However, we cannot simply replace conventional convolutions with Depthwise convolution. Although Depthwise convolution can significantly reduce the number of parameters, it does not guarantee that lower FLOPs will necessarily result in a higher computational speed of the model. In some cases, while Depthwise convolution greatly reduces FLOPs, it may increase the frequency of memory access during model execution, leading to less significant improvements in inference speed than expected based on numerical estimates. Especially in shallow networks, where the feature map size is relatively large, the corresponding computational cost will also be much higher than for deep networks. If we excessively use Depthwise convolution in shallow networks solely to reduce FLOPs, it can have a more negative impact on inference speed. Considering our goal of reducing model size and increasing recognition accuracy without compromising inference speed, we adopt a design philosophy that emphasizes achieving these objectives.

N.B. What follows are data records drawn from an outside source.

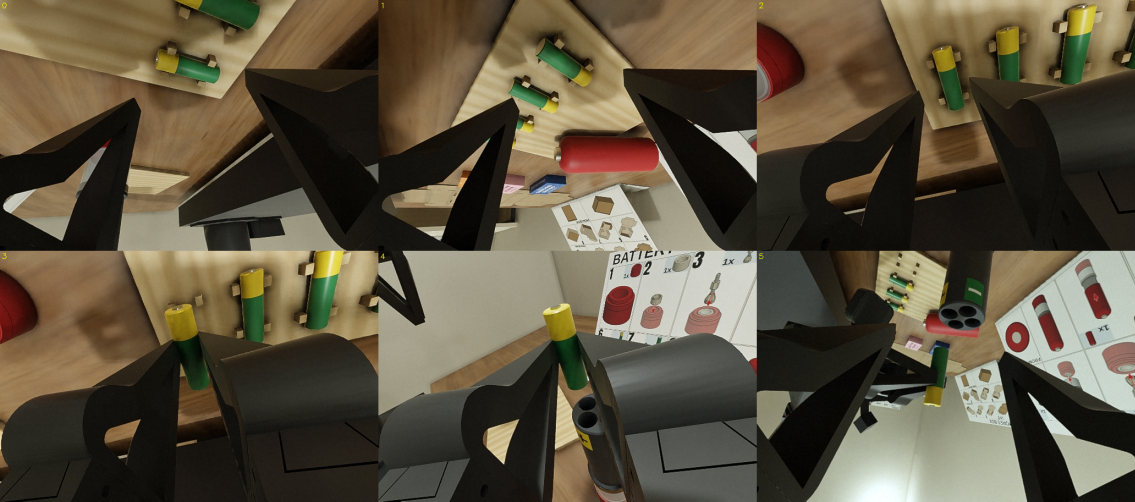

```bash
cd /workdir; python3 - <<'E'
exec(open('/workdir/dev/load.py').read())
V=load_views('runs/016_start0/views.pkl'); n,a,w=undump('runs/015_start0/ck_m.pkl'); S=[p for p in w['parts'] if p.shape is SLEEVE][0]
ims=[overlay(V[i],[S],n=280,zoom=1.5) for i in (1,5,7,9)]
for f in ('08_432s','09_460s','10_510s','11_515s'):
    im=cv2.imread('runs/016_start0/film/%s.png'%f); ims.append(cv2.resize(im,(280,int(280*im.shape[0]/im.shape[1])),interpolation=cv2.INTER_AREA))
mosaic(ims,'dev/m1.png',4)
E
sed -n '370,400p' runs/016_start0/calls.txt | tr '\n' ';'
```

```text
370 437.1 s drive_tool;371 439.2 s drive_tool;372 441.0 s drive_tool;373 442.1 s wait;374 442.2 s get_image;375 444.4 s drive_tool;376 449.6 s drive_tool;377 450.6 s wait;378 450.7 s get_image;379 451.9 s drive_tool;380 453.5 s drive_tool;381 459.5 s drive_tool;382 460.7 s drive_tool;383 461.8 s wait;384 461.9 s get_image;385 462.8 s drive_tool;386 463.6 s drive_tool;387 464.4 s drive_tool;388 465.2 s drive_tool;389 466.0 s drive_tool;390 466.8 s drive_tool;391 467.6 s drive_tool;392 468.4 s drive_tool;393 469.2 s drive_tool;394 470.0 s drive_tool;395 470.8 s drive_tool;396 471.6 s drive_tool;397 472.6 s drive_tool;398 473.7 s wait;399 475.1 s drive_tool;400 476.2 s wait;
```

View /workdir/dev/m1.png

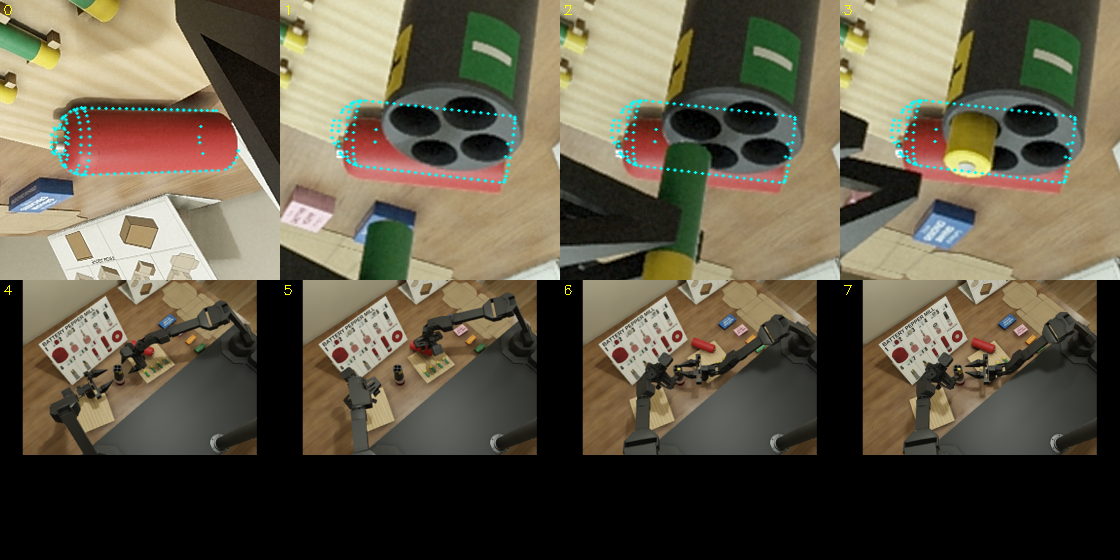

We employ PConv [27] as the fundamental operator to replace traditional Depthwise convolution, aiming to optimize the convolutional computational costs while avoiding frequent memory access and reducing computation redundancy.

Therefore, this paper proposes the Fusion-Faster module with the design objective of efficiently extracting features while integrating semantic information among multiple channels. As shown in Figure 2, the Fusion-Faster module extends the FasterNet module by adding an additional shortcut path that performs a single convolution, batch normalization, and activation function operation. This allows the module to have two distinct paths to process the original feature map. The outputs from the two branches are then concatenated together, and a 1 × 1 convolution is used to fuse the weights of each branch, enhancing the network’s recognition performance. The FasterNet module utilizes residual PConv and channel-wise ’squeeze and excite’ operations to propagate information. The inclusion of the residual structure in FasterNet effectively addresses the issues of vanishing gradients and exploding gradients, resulting in better preservation and propagation of the feature distributions from before the PConv operations. The shortcut branch undergoes a 1 × 1 convolutional operation, which compresses the channel dimensions while preserving the original feature distribution of the image to the maximum extent. This process reduces computational complexity and matches the channel numbers, allowing the weights of different layers to learn more diverse features and introduce additional non-linear transformations to the network while retaining the original feature distribution of the image.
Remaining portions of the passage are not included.